The Court also notes that Abdul-Rahman was present at the sentencing hearing (T9:46-50).
I find that Abdul-Rahman has expressed genuine and sincere remorse and take this factor into account.
[34]
Likelihood of Reoffending and Prospects of Rehabilitation
As stated above, Abdul-Rahman has no prior convictions and has expressed contrition and remorse. I find that the likelihood of Abdul-Rahman reoffending is very low and that he has good prospects of rehabilitation (s 21A(3)(g) and 21A(3)(h) of the CSPA).
[35]
Abdul-Rahman is of Good Character
I find that but for the commission of these offences, Abdul-Rahman is of good character (s 21A(3)(f) of the CSPA).
[36]
The Offences Could Have Been Prosecuted in the Local Court
The offences could easily have been prosecuted in the Local Court. I have taken this matter into account (Harris v Harrison [2014] NSWCCA 84; (2014) 86 NSWLR 422 at [92]).
[37]
General and Specific Deterrence
The Court is required to take into account both specific and general deterrence (Walden v Hensler [1987] HCA 54; (1987) 163 CLR 561 at 569 per Brennan J). One of the purposes of the Court in imposing a sentence is to prevent crime by deterring the offender and other persons from committing similar offences. This purpose is enshrined in s 3A(b) of the CSPA (Gittany at [188] and [192] and Environment Protection Authority v Rands [2019] NSWLEC 23 at [161]).

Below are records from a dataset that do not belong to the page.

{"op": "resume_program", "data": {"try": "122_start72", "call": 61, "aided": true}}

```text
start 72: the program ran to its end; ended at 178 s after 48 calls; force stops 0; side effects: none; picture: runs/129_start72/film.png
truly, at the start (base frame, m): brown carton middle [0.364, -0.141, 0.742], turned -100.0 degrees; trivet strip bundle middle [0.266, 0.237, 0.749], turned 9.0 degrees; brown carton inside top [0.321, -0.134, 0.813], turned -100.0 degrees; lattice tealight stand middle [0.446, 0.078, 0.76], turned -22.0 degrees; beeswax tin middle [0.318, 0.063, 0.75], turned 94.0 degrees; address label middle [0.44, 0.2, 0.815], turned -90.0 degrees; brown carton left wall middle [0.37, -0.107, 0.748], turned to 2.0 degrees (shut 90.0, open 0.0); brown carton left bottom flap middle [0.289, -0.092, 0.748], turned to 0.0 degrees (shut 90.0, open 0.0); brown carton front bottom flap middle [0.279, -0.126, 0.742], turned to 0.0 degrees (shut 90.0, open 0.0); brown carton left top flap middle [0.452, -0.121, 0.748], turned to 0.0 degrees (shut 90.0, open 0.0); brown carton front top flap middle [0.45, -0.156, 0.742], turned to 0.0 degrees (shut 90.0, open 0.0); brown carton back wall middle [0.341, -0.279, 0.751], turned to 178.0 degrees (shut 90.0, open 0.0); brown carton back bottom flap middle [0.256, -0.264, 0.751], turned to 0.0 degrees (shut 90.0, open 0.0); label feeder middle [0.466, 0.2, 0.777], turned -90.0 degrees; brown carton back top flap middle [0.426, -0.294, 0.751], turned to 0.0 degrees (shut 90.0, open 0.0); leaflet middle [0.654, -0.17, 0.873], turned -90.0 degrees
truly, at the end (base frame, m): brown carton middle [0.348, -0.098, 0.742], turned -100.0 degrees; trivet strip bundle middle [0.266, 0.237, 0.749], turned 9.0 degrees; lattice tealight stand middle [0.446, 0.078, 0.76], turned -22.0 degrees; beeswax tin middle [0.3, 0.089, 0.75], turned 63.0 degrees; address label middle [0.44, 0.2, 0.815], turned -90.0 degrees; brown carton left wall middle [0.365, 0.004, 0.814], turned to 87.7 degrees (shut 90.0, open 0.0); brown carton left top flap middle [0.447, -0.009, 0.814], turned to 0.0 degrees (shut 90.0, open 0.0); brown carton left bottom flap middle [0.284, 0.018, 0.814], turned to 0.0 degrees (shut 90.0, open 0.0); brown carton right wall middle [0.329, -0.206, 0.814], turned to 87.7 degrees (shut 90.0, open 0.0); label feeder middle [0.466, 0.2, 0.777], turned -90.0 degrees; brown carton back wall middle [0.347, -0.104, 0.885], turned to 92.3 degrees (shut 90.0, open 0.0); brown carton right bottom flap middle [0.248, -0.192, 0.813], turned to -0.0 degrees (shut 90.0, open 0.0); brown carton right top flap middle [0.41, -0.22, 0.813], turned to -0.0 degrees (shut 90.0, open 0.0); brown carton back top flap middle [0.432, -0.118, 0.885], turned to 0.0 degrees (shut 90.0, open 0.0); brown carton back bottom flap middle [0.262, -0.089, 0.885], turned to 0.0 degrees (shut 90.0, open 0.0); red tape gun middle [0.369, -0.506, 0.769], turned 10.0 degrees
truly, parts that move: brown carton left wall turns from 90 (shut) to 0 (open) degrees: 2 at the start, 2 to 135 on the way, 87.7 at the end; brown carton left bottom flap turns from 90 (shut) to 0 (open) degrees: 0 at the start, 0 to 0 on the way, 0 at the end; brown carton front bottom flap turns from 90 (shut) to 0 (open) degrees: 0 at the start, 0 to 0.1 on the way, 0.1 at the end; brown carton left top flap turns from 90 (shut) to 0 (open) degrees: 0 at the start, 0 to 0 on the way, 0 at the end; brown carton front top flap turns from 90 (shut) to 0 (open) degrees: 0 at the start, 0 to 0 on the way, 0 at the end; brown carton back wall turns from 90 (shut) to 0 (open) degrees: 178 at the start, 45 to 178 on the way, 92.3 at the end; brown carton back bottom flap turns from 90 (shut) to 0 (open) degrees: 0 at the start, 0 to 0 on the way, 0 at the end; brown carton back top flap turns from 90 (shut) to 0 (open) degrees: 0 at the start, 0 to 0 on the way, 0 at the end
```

The penalty imposed by the Court must serve as a general deterrent (Environment Protection Authority v Crown in the Right of New South Wales (Office of Environment and Heritage) [2019] NSWLEC 66 at [175]-[177]). General deterrence is vital "to ensure that the penalty imposed acts to deter those who might engage in similar activities from committing like offences" (Mouawad v The Hills Shire Council [2013] NSWLEC 165; (2013) 199 LGERA 28 at [188] and see also Axer at 359).
In Environment Protection Authority v Ballina Shire Council [2006] NSWLEC 289; (2006) 148 LGERA 278 Preston J discussed general deterrence in the context of environmental offending in the following terms (at [66]-[68]):
66 The sentence must also serve as a public deterrent. It is the duty of the Court to see that the sentence which is imposed will operate as a powerful factor in preventing the commission of similar crimes by those who might otherwise be tempted by the prospect that only a light punishment will be imposed: R v Rushby [1977] 1 NSWLR 594 at 597-598.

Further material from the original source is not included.